Brad Garlinghouse Says Ripple Will Continue To Fight Aggressively Against SEC Onslaught
Garlinghouse reassures investors that Ripple will continue to fight to get regulatory clarity for the U.S. crypto space.
Ripple’s CEO Brad Garlinghouse has reassured investors that the company will aggressively engage the SEC in a legal battle to ensure that the entire U.S. crypto industry gets clear rules.
Garlinghouse made this known in response to a tweet by Ripple’s General Counsel, Stuart Alderoty. Earlier today, Alderoty informed XRP holders that the Silicon Valley blockchain company had publicly filed its redacted reply to the SEC’s opposition to its summary judgment motion.
Commenting on Ripple’s latest filing, Garlinghouse said:
“I said it on day 1; we will aggressively fight to get clear rules for the entire industry in the U.S.”
He congratulated the Ripple team for helping the company reach the summary judgment stage, adding: “Ripple stood strong and withstood the SEC’s onslaught. I look forward to being on the right side of justice.”

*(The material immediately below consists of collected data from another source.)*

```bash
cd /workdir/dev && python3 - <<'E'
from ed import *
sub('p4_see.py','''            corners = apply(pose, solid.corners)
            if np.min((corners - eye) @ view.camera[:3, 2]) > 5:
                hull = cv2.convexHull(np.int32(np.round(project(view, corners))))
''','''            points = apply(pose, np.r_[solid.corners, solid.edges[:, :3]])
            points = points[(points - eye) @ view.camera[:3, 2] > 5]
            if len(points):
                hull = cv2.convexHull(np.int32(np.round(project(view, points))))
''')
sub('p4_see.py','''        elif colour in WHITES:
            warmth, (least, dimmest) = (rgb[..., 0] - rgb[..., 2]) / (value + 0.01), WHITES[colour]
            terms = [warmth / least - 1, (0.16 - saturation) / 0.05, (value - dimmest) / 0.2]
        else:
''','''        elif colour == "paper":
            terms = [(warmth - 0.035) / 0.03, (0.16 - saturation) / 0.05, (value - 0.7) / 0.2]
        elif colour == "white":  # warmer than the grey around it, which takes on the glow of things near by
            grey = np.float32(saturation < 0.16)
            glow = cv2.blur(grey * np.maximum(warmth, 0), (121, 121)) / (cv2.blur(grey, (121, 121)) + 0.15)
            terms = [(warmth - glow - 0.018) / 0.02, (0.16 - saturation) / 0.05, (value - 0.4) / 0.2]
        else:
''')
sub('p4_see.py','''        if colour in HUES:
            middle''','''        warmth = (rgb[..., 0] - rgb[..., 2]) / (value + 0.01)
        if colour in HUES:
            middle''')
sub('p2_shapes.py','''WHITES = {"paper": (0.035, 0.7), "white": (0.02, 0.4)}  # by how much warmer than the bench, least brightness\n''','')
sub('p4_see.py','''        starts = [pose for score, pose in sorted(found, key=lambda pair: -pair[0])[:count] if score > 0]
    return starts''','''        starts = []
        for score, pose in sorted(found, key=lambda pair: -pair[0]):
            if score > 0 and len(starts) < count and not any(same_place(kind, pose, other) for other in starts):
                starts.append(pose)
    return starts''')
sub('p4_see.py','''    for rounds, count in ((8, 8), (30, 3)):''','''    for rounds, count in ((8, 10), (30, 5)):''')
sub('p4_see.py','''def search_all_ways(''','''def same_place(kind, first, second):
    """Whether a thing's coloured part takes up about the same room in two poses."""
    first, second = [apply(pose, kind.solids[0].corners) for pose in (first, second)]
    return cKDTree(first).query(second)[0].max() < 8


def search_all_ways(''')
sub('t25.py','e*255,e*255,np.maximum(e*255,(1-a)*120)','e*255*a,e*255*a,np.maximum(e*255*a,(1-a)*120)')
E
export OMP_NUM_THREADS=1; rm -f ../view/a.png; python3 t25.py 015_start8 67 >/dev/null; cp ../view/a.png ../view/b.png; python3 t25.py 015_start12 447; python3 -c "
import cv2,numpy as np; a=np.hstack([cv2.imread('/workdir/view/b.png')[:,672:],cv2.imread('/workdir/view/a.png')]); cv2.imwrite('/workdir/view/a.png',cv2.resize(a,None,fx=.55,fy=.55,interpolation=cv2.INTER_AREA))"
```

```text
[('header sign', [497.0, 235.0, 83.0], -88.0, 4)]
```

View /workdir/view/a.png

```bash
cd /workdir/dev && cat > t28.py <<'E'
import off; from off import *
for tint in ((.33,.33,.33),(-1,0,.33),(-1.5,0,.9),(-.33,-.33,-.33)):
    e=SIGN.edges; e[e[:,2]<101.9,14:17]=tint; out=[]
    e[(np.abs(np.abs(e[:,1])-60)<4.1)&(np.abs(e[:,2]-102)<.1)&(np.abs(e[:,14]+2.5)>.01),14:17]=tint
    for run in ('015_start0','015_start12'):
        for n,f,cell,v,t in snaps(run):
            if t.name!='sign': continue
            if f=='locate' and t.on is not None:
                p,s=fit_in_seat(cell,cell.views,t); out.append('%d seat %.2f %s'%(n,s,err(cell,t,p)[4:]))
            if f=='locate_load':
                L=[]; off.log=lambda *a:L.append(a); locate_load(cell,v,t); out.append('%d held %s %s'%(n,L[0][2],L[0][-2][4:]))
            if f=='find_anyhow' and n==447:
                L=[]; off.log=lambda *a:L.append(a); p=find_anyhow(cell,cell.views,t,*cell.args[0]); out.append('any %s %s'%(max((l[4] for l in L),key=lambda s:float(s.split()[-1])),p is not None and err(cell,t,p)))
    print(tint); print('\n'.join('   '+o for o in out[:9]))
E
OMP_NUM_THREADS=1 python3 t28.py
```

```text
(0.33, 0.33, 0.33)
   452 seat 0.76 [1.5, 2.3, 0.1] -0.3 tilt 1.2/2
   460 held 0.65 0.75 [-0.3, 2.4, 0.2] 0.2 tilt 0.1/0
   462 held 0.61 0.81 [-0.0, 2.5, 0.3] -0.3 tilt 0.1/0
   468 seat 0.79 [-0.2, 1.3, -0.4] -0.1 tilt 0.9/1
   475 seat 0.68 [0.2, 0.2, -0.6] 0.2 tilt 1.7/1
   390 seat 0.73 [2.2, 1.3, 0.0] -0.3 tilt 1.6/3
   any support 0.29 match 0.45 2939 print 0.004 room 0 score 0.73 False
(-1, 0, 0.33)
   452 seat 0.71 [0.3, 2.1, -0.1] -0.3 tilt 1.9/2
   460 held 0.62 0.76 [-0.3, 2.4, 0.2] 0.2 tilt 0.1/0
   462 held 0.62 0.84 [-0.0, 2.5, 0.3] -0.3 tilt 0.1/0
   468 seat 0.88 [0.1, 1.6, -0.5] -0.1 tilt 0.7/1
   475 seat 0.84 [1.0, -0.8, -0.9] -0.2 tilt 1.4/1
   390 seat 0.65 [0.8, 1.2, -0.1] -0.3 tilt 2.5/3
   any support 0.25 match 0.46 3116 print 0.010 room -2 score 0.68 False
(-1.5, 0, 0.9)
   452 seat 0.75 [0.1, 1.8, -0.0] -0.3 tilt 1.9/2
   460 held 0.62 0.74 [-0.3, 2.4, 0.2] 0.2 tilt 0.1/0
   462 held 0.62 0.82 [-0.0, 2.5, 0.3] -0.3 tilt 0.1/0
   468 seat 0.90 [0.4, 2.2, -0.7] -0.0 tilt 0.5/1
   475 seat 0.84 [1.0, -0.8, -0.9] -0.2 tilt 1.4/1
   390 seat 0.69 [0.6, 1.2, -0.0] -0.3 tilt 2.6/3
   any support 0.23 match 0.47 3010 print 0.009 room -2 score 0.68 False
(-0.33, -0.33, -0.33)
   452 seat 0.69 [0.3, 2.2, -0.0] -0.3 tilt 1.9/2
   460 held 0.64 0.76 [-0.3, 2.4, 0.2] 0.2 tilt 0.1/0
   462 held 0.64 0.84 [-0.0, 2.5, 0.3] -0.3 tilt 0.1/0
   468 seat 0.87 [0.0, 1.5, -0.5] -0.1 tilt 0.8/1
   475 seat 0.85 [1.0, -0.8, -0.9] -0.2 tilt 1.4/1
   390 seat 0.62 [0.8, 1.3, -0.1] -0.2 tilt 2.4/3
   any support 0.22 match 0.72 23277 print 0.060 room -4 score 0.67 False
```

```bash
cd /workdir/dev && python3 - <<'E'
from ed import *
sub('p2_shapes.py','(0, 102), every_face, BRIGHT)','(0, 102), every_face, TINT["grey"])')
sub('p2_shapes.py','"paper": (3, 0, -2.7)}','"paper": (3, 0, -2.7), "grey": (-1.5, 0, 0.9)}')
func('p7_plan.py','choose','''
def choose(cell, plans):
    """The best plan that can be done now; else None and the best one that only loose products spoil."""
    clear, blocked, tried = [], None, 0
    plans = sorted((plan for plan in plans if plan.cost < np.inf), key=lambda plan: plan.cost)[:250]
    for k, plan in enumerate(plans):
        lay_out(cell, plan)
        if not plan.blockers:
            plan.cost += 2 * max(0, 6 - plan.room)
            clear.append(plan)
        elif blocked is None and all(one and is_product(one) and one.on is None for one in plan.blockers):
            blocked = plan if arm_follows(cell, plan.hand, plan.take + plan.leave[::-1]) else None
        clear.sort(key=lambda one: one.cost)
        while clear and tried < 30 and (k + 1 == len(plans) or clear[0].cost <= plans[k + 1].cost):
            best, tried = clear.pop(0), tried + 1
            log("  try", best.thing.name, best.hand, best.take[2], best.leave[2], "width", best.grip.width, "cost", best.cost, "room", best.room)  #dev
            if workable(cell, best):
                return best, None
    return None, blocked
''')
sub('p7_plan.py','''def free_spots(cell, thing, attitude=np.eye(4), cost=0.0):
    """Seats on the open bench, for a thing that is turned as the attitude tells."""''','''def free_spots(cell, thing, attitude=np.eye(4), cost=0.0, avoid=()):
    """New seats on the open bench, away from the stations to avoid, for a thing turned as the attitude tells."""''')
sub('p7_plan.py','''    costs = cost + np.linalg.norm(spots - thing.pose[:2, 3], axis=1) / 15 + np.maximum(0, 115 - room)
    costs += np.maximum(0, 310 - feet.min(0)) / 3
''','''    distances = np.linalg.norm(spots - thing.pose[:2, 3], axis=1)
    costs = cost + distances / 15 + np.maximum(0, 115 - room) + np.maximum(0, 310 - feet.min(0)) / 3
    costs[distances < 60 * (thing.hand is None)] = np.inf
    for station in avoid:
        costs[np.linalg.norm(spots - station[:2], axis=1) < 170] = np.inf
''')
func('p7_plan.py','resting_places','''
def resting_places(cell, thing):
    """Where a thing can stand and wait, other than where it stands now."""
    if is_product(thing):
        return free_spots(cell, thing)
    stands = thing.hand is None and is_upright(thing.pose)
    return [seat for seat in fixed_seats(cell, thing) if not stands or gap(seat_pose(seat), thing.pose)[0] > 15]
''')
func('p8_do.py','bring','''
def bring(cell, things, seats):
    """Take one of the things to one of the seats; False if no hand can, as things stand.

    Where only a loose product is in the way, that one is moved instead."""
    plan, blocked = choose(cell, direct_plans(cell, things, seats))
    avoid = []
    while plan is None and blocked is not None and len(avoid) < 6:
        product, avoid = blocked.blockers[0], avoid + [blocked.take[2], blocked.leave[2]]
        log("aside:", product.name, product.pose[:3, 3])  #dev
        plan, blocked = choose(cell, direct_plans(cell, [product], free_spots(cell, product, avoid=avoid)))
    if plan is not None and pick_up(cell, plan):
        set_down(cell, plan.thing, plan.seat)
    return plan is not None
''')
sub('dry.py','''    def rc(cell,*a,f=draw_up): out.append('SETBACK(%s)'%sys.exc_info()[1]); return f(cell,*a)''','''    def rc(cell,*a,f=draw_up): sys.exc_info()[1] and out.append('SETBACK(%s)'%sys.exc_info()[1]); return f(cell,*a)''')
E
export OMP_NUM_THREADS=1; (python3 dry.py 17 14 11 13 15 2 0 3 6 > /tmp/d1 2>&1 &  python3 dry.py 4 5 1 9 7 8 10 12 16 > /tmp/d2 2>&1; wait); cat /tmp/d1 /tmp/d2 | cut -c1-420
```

Alderoty Reacts to Ripple’s Recent Filing
In what Alderoty described as Ripple’s final submission, the Silicon Valley tech company filed its redacted summary judgment reply yesterday. Alderoty added that Ripple is proud of the defense it has put up against the SEC in the past two years.
“We have always played it straight with the Court. Can’t say the same for our adversary,” Alderoty said.
Ripple and SEC Publicly File Summary Judgment Replies
Ripple noted in a reply that the SEC’s opposition brief confirms that the court should grant a judgment in the company’s favor.
According to Ripple, the SEC cannot prove that its XRP sales from 2013 to 2020 constitute an investment contract offer. Ripple slammed the SEC, saying it mischaracterized its case by claiming to have been declared the winner in security cases where the essential ingredients of the Howey test are not present.
“Ultimately, the SEC cannot point to a single case finding an investment contract without the ‘essential ingredients’ identified in Howey. And it is undisputed that the case has none of them,” Ripple stated.
On the other hand, the Securities and Exchange Commission highlighted three facts proving that the company’s XRP sales constituted an investment contract offer. Per the SEC, Ripple confirmed that it received $2 billion from investors in exchange for XRP. Furthermore, the SEC claimed that Ripple did not oppose the “common enterprise” and “the expectation of profit from the efforts of others” ingredients of the Howey test.
The SEC noted:
“None of the defendant’s arguments to the contrary precludes summary judgment. Defendants’ primary tactic is to deflect controlling precedent with fictional tests, muddy the facts, and shift blame to the SEC.”